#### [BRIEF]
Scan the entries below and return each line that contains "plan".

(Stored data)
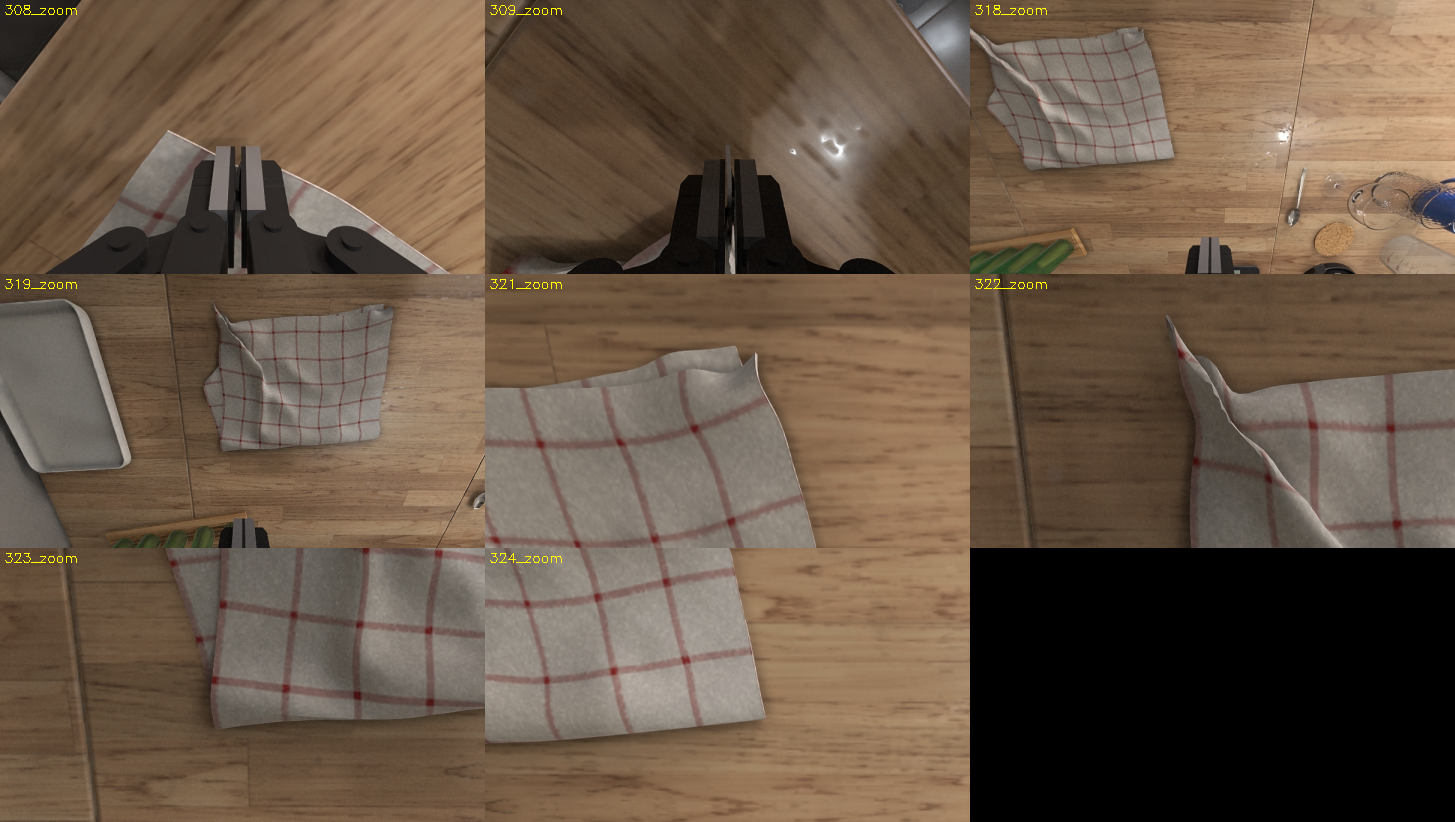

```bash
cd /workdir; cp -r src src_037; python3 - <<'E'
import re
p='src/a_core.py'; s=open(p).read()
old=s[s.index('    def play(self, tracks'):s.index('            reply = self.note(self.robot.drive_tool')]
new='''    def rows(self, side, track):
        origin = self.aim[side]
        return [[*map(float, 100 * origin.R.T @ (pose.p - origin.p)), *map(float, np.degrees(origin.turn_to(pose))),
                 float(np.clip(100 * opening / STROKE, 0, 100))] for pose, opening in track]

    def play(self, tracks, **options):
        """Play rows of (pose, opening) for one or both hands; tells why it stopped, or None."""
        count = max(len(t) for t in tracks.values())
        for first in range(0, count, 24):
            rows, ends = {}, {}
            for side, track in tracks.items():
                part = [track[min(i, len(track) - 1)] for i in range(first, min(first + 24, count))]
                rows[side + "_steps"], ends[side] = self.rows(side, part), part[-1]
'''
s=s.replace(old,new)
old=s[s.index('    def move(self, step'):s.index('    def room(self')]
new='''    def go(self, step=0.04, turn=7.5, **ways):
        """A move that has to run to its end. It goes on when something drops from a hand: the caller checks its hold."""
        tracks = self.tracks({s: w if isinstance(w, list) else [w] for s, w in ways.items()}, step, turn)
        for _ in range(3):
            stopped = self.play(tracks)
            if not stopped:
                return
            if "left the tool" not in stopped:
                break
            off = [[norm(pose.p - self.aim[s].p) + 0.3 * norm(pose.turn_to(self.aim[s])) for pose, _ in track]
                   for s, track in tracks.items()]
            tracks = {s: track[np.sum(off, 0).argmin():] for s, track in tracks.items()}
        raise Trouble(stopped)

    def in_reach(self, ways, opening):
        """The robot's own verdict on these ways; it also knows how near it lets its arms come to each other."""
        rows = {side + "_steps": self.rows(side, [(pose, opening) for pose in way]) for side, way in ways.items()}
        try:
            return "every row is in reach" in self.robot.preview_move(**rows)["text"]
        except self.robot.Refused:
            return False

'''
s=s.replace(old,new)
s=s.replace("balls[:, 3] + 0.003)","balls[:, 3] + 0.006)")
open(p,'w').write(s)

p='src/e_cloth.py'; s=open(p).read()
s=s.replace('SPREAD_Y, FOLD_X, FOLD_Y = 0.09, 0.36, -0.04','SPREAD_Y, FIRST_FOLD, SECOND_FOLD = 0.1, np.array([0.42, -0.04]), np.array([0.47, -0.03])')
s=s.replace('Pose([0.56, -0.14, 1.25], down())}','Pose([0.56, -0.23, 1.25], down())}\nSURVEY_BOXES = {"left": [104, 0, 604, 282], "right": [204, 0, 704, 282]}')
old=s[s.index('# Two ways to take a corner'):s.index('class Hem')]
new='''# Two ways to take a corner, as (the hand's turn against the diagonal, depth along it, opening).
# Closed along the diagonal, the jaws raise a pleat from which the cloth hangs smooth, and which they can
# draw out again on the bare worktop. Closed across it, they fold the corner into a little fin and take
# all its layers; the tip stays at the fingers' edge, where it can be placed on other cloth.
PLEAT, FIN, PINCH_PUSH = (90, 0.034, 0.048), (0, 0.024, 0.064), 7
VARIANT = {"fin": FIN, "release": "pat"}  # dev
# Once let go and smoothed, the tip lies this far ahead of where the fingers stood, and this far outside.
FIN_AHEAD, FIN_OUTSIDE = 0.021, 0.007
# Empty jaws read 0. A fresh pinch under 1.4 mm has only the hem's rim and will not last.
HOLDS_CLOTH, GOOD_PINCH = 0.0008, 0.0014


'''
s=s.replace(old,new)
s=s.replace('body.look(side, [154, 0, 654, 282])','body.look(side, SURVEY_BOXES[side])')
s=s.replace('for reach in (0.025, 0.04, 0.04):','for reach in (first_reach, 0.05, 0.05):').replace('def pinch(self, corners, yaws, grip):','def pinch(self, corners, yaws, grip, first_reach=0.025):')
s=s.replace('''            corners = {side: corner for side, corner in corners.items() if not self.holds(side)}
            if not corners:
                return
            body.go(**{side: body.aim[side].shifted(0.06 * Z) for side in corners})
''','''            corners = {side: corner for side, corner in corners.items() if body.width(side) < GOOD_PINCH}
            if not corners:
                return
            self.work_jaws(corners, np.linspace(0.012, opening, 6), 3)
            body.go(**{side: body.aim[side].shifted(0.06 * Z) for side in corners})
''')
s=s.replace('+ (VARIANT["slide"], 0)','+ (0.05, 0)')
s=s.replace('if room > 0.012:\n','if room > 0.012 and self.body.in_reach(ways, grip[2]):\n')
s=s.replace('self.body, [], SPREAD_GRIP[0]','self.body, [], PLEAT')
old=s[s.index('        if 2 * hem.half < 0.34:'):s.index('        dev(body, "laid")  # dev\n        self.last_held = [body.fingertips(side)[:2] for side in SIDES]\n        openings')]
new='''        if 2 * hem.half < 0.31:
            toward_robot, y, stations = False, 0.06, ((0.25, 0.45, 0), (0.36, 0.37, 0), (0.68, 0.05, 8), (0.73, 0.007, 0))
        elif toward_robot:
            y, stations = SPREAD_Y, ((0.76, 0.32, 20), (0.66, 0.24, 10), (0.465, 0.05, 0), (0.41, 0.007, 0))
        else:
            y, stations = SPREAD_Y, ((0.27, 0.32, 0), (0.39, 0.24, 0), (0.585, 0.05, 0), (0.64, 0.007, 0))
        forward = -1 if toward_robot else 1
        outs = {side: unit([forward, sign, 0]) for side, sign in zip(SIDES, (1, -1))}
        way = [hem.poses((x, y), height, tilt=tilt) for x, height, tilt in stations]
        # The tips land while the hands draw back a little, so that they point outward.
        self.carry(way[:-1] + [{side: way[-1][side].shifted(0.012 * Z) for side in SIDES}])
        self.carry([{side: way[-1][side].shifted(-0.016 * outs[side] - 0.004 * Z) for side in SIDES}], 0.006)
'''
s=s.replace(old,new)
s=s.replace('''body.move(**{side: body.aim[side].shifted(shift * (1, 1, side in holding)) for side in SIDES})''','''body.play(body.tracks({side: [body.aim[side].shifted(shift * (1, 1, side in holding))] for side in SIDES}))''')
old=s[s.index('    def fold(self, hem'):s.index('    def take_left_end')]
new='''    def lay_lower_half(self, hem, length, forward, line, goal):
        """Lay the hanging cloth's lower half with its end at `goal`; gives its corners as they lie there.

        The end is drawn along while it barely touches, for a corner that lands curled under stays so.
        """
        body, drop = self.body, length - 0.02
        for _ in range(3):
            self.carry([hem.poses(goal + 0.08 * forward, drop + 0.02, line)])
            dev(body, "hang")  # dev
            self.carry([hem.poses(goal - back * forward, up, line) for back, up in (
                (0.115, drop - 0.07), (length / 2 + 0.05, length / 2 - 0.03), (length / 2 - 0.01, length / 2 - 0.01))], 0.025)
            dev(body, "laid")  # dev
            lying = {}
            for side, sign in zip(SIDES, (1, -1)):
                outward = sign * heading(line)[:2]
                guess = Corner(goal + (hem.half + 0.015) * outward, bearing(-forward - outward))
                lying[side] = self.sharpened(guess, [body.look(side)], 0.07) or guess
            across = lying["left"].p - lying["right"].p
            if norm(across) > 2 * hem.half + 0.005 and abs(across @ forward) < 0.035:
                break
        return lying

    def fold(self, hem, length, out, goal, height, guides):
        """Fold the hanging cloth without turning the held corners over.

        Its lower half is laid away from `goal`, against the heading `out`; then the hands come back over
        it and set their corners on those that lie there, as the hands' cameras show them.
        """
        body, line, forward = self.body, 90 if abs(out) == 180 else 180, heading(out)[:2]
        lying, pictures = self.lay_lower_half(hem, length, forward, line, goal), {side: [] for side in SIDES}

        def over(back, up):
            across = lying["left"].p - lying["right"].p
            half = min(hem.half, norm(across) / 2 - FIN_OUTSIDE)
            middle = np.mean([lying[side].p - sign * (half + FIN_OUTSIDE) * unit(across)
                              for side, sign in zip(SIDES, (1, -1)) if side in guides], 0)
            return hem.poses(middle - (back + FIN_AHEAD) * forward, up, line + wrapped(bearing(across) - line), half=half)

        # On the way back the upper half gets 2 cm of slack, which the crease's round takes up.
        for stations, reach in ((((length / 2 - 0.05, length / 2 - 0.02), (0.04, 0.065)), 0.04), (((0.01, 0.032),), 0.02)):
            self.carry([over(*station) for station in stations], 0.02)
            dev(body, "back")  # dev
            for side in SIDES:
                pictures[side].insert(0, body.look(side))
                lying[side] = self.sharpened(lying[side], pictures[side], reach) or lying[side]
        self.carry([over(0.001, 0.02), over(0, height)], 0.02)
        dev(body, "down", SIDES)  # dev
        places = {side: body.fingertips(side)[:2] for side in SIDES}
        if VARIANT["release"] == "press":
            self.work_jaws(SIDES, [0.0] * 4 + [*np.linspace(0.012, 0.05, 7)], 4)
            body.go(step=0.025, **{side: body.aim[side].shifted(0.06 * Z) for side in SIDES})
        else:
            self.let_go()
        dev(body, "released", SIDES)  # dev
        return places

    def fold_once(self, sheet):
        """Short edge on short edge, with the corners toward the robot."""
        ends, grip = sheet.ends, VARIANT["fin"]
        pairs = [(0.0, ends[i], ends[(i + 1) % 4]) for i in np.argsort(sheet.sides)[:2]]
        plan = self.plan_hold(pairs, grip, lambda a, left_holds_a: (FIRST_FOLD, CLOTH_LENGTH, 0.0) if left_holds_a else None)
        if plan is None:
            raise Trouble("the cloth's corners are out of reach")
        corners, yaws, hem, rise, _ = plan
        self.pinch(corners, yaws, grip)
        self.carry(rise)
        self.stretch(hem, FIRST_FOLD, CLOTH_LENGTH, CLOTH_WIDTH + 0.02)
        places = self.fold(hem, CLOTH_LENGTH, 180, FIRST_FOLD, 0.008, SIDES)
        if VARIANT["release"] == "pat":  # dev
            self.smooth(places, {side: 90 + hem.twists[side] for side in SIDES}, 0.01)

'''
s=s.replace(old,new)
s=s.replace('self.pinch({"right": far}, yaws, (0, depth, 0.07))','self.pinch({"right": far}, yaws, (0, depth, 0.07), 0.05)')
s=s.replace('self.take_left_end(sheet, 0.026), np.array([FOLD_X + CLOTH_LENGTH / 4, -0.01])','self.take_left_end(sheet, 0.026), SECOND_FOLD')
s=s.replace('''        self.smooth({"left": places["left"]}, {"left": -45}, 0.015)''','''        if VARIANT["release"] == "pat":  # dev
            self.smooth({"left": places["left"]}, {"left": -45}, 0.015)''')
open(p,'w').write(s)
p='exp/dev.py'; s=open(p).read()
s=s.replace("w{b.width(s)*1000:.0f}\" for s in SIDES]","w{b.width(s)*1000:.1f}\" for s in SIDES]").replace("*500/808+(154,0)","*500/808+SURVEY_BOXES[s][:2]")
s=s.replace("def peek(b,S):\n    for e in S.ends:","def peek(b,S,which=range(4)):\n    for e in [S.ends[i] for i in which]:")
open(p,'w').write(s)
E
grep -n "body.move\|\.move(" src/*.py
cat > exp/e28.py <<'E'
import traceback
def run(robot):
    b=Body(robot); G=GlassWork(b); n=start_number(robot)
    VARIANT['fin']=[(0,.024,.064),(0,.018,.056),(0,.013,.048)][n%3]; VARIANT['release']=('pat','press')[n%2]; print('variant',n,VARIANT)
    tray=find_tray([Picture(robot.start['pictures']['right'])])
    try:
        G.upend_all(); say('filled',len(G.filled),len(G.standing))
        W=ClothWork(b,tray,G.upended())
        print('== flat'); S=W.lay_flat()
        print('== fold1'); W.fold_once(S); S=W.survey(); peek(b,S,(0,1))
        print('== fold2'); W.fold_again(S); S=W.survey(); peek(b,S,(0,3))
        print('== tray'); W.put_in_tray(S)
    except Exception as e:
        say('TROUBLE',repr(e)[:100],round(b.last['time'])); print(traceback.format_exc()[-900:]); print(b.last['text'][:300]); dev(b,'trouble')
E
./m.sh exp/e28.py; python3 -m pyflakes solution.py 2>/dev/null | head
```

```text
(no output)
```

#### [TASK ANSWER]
        plan = self.plan_hold(pairs, grip, lambda a, left_holds_a: (FIRST_FOLD, CLOTH_LENGTH, 0.0) if left_holds_a else None)
        if plan is None:
        corners, yaws, hem, rise, _ = plan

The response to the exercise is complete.